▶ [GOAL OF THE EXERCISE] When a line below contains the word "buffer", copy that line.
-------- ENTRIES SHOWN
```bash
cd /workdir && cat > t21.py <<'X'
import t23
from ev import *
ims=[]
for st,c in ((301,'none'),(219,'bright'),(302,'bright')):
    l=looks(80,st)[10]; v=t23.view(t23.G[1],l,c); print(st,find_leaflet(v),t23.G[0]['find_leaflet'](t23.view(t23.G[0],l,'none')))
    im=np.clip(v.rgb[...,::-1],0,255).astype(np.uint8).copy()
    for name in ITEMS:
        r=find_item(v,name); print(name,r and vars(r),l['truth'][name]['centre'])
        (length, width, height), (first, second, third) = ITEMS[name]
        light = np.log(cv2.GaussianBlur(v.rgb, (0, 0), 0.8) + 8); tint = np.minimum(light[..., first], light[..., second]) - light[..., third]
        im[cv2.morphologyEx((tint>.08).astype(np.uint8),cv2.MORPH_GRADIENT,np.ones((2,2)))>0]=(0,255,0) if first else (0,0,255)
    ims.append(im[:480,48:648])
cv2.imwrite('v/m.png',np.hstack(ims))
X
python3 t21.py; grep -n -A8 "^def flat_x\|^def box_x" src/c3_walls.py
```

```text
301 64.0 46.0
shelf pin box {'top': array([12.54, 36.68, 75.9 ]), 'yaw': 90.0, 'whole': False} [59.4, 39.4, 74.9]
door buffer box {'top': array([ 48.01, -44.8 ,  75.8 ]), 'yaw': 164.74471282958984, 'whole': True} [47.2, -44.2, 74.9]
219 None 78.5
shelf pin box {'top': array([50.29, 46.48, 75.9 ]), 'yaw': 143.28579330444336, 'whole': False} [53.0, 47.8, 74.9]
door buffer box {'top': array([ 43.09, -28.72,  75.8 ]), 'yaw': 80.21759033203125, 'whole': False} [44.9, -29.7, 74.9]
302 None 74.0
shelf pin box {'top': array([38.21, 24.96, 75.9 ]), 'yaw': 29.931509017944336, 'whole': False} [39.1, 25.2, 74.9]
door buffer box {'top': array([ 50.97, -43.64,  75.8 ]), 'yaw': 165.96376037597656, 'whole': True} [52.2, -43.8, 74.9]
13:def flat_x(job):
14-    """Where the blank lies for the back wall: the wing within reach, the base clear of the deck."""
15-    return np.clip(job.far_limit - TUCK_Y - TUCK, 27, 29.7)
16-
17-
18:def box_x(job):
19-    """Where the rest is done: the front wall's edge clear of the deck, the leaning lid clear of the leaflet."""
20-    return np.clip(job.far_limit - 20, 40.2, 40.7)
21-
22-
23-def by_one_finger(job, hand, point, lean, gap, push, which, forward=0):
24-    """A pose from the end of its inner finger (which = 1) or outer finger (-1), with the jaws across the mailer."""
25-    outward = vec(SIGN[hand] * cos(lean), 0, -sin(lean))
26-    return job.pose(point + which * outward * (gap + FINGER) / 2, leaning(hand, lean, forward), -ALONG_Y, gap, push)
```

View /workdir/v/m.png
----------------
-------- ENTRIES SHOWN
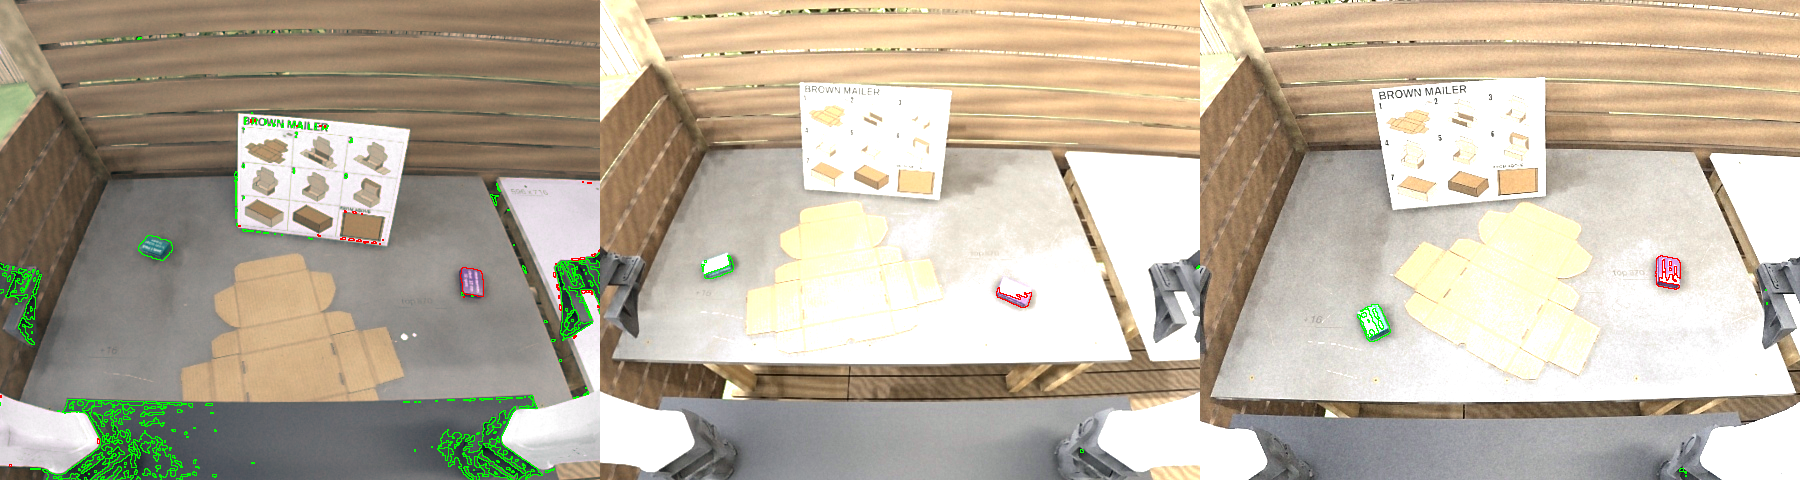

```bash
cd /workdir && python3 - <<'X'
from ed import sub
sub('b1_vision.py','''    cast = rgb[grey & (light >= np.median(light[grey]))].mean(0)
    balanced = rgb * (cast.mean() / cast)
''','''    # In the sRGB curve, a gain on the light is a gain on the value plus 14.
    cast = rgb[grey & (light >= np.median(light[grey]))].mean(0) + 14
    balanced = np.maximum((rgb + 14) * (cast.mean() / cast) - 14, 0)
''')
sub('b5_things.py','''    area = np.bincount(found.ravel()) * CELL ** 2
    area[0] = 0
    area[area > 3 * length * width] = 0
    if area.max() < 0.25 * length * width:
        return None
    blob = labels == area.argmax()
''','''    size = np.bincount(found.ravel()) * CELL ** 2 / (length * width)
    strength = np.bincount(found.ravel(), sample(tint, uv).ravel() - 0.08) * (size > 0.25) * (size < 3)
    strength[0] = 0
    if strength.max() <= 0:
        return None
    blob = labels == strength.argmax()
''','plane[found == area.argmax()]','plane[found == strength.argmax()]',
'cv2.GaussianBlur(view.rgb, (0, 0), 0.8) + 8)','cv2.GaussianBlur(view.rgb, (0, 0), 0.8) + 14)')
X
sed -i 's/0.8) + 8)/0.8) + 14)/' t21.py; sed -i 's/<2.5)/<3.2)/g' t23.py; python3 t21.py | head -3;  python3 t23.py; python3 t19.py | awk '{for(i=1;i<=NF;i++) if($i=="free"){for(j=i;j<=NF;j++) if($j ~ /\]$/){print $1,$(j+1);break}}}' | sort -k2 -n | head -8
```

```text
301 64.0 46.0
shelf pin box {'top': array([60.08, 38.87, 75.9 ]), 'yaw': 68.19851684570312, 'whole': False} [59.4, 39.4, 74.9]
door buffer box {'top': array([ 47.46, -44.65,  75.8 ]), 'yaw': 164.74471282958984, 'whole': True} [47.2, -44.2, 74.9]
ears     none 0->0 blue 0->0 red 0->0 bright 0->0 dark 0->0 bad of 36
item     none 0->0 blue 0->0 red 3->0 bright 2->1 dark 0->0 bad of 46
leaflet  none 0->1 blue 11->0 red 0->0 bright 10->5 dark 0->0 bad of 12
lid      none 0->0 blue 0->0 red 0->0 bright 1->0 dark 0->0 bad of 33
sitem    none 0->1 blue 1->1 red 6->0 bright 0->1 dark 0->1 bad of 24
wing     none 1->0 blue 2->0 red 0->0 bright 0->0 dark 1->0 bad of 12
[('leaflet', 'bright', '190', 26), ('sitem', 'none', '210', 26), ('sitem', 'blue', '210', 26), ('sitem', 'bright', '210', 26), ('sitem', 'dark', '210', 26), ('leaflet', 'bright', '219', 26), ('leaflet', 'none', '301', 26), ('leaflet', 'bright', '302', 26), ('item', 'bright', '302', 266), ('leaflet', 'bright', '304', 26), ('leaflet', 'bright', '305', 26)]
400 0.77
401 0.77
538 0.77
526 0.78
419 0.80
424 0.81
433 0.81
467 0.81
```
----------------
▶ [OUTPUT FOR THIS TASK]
door buffer box {'top': array([ 48.01, -44.8 ,  75.8 ]), 'yaw': 164.74471282958984, 'whole': True} [47.2, -44.2, 74.9]
door buffer box {'top': array([ 43.09, -28.72,  75.8 ]), 'yaw': 80.21759033203125, 'whole': False} [44.9, -29.7, 74.9]
door buffer box {'top': array([ 50.97, -43.64,  75.8 ]), 'yaw': 165.96376037597656, 'whole': True} [52.2, -43.8, 74.9]
door buffer box {'top': array([ 47.46, -44.65,  75.8 ]), 'yaw': 164.74471282958984, 'whole': True} [47.2, -44.2, 74.9]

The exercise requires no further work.